Die Kosten für die kostenlose Abgabe von Jahresabos für sämtliche 365 Tage beziffert die Regierung auf knapp 1 Million Franken pro Jahr. Wer ein Gratisabo will, wird allerdings nicht automatisch beglückt, sondern muss einen Antrag stellen. Ob alle aus dem betroffenen Personenkreis davon Gebrauch machen werden, wird sich zeigen. Dieses Vorgehen ermögliche es LIEmobil, die junge Zielgruppe zu erfassen und mit entsprechenden Marketing-Massnahmen für später an ihr Angebot zu binden, betont die Regierung.
Bei den kostenlosen Abos für Schüler und Jugendliche handelt es sich um eine abgespeckte Variante des oft geforderten Nulltarifs für alle ÖV-Benutzer auf dem LIEmobil-Netz. Liechtenstein hatte für das ganze Jahr 1988 eine Versuchsphase für den Nulltarif eingeführt. Damit wollte man vor allem die täglichen Verkehrsstaus an den neuralgischen Punkten minimieren. Die Massnahme führte zu einer bemerkenswerten Zunahme der Fahrgastzahlen bei den LIEmobil-Bussen. Trotz diesem positiven Ergebnis wurde auf eine Weiterführung verzichtet, weil die Zunahme hauptsächlich den Freizeitverkehr betraf und weniger den anvisierten Berufsverkehr.
Vorbild Luxemburg
Als das Herzogtum Luxemburg im Jahr 2020 für alle Busse, Züge und Strassenbahnen die Gratisbenützung für Einwohner wie für Touristen einführte, flammten Forderungen nach dem Nulltarif im Fürstentum erneut auf. Die Regierung erteilte im «Mobilitätskonzept 2030» den Träumen von kostenloser Benützung der LIEmobil-Busse für alle eine Absage.

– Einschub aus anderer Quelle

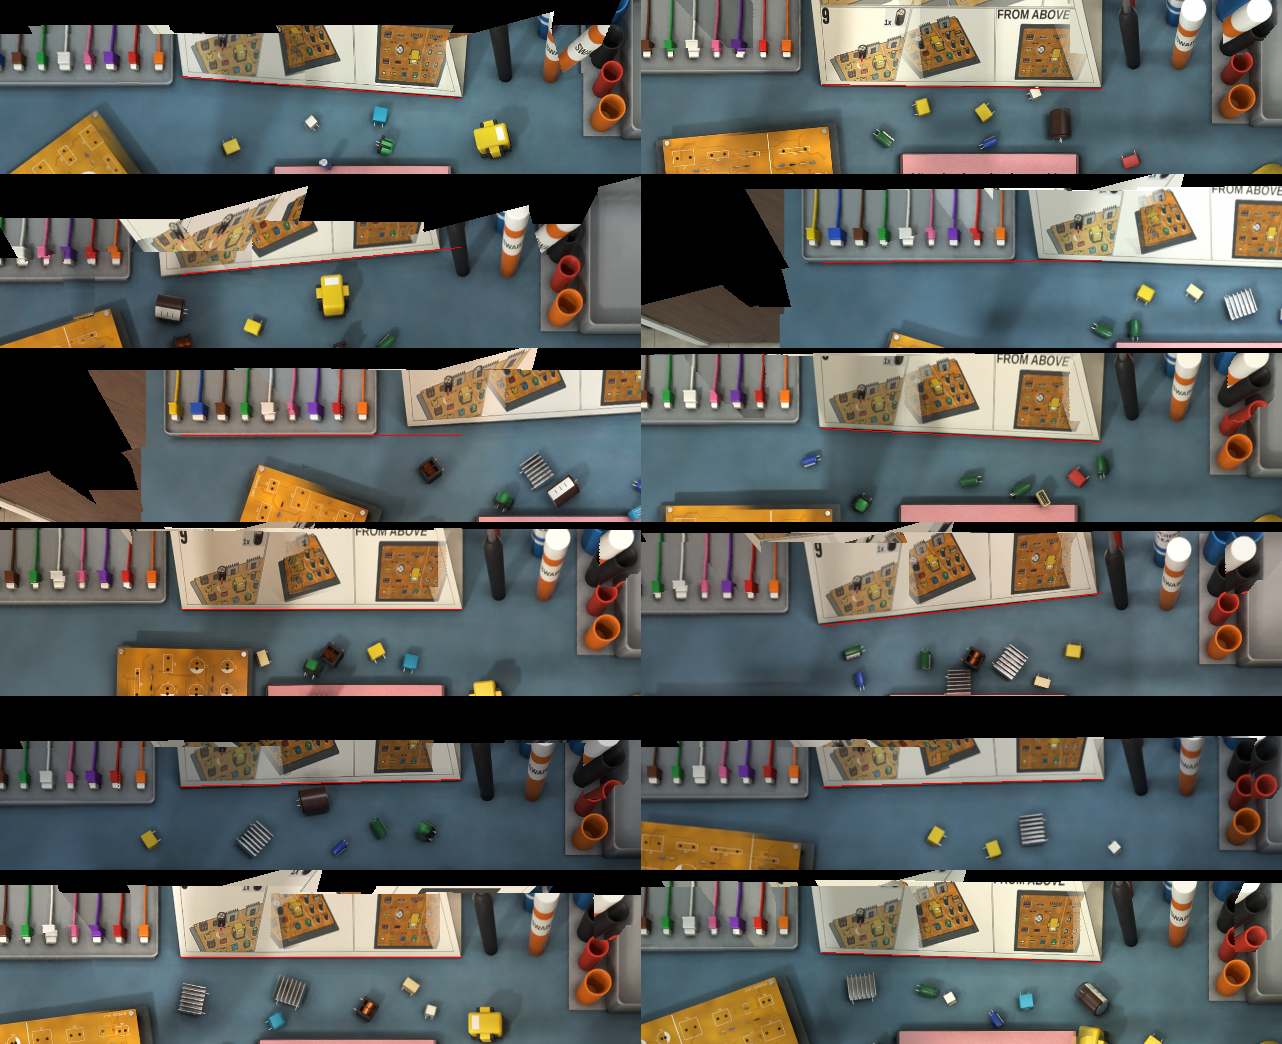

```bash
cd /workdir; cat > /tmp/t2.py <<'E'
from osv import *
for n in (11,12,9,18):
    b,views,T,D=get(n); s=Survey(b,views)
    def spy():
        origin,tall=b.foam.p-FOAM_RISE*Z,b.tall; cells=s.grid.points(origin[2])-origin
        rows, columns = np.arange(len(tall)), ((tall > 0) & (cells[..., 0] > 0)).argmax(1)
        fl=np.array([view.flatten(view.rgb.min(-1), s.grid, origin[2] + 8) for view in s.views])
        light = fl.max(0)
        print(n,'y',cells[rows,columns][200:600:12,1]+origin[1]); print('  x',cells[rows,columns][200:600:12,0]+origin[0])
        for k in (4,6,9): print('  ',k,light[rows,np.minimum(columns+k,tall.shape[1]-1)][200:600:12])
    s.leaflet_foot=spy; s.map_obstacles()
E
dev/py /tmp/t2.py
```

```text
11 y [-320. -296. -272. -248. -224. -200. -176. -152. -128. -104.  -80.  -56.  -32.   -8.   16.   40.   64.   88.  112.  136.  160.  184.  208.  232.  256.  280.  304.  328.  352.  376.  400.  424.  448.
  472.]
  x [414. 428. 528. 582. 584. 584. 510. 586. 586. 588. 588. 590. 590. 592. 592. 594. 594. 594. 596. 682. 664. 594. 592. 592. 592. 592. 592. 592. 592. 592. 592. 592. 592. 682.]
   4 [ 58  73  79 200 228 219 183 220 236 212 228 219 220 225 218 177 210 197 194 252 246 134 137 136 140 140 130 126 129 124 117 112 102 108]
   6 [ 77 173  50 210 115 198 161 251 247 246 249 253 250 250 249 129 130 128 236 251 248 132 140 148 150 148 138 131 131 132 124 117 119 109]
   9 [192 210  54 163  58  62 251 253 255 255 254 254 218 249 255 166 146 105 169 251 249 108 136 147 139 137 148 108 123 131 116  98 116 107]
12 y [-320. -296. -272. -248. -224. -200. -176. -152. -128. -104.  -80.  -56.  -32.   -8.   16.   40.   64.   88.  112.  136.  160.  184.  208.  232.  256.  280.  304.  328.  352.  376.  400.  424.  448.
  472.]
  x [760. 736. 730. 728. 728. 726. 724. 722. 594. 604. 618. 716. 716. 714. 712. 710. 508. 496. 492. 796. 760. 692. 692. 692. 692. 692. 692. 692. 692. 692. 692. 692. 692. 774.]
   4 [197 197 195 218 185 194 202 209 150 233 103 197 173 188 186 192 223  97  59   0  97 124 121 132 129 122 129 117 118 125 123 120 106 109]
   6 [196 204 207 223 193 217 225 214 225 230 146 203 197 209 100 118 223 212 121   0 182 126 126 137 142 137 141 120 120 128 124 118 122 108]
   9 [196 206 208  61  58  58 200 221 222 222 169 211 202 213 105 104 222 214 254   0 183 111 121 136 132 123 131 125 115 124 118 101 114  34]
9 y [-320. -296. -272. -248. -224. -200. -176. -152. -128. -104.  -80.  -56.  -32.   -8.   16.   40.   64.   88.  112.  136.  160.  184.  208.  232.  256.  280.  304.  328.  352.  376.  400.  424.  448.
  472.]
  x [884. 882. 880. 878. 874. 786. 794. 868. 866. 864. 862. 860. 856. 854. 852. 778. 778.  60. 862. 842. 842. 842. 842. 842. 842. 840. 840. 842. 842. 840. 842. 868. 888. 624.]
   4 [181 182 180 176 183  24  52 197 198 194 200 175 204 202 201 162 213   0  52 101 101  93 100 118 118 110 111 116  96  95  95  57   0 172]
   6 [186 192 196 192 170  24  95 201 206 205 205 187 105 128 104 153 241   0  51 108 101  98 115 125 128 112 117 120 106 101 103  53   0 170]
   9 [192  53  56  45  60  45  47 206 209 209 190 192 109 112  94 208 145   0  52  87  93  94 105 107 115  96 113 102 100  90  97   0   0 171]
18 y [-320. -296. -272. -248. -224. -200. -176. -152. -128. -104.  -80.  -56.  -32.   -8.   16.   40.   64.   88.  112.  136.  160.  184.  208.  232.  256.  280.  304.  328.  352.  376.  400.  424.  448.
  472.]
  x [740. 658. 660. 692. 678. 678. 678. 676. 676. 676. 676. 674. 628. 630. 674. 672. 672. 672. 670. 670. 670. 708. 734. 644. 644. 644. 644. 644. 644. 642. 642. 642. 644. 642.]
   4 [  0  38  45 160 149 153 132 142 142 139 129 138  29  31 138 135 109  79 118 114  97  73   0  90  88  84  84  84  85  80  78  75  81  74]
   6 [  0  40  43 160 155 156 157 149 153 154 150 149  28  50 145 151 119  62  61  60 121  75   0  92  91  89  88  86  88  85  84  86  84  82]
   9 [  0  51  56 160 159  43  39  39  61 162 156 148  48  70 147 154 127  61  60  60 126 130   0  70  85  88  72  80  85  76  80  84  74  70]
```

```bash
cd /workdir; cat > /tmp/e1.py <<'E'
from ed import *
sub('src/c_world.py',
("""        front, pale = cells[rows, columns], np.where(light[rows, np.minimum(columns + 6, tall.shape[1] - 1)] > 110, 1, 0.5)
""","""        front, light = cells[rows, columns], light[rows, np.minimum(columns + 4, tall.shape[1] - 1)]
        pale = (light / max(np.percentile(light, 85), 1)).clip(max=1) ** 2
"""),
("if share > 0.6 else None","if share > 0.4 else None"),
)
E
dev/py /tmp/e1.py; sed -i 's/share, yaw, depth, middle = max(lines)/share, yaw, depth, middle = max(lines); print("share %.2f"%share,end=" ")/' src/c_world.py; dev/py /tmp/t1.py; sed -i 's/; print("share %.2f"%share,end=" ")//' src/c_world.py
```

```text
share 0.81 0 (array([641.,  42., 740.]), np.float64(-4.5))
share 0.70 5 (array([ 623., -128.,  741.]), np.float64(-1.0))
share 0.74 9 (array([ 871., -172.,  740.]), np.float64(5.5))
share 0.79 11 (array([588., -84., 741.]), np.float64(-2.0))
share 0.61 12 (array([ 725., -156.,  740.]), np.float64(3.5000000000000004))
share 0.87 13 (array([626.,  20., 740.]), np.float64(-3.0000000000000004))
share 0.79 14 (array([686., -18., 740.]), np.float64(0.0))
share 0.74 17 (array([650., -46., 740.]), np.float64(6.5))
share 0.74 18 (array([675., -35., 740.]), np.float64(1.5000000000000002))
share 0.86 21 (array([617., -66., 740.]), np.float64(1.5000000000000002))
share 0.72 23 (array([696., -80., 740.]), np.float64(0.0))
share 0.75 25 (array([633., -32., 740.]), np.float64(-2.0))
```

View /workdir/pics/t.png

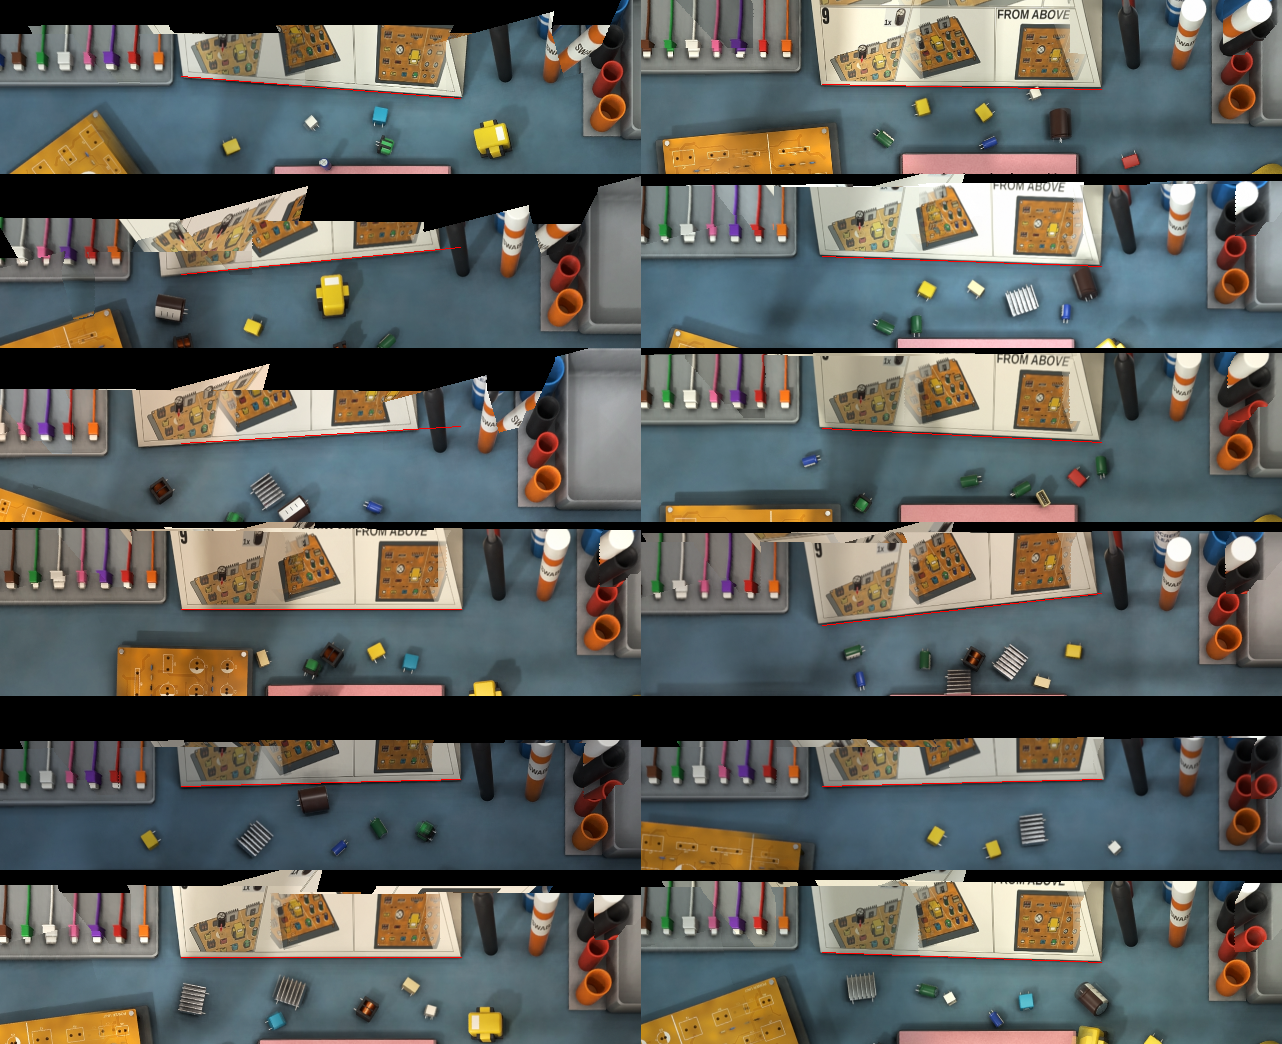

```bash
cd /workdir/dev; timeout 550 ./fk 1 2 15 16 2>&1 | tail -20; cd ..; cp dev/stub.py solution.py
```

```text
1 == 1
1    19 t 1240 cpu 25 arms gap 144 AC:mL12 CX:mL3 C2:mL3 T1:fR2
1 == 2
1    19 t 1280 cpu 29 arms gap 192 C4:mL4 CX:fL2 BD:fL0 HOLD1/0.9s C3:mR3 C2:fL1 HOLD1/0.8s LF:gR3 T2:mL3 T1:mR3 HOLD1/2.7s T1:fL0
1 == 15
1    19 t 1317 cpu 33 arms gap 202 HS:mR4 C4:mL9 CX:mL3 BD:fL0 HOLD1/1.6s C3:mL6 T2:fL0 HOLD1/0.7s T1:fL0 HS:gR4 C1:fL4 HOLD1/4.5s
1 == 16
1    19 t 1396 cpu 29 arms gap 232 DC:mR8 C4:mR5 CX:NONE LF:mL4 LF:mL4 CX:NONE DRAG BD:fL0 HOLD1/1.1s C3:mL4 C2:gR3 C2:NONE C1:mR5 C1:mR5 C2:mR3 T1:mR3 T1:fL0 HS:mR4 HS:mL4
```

Die Fahrgastzahlen könnten zwar erneut ansteigen, aber eher durch den Freizeitverkehr als durch eine merkliche Zunahme der Zupendler aus der Schweiz und Österreich zu den Arbeitsplätzen in Liechtenstein. Aus einer Fahrgastanalyse nach der Nulltarif-Versuchsphase hatte das Ergebnis resultiert, dass nur gerade 2 Prozent der Pendler vom privaten Motorfahrzeug auf die öffentlichen Verkehrsmittel umgestiegen waren.
Nicht die Fahrkosten seien das entscheidende Kriterium für das Umsteigen, sondern das Angebot und die Qualität. Liechtenstein befindet sich deshalb seit geraumer Zeit in Gesprächen mit dem Kanton St. Gallen und dem Bundesland Vorarlberg, um mit verbesserten Angeboten die Umsteigeanreize für die Pendler zu erhöhen. Auf den im Dezember bevorstehenden Fahrplanwechsel wird LIEmobil die Fahrzeiten bei den grenzüberschreitenden Linien an die Interregio-Züge anpassen, die halbstündlich durch das Rheintal fahren werden.
Im Unterschied zu früher, als liechtensteinische Busse nur die Bahnhöfe Sargans, Buchs und Feldkirch bedienten, zieht LIEmobil jedes Jahr neue Schlaufen in die St. Galler und Vorarlberger Nachbarschaft, um die Pendler an ihrem Wohnort abzuholen. LIEmobil kündigte ausserdem einen weiteren Ausbau des Fahrplans mit Fokus auf die Pendlerströme mit dem Fahrplanwechsel 2025 an: Zu den Hauptverkehrszeiten soll auf den nachfragestärksten Linien ein Sieben-Minuten-Takt angeboten werden.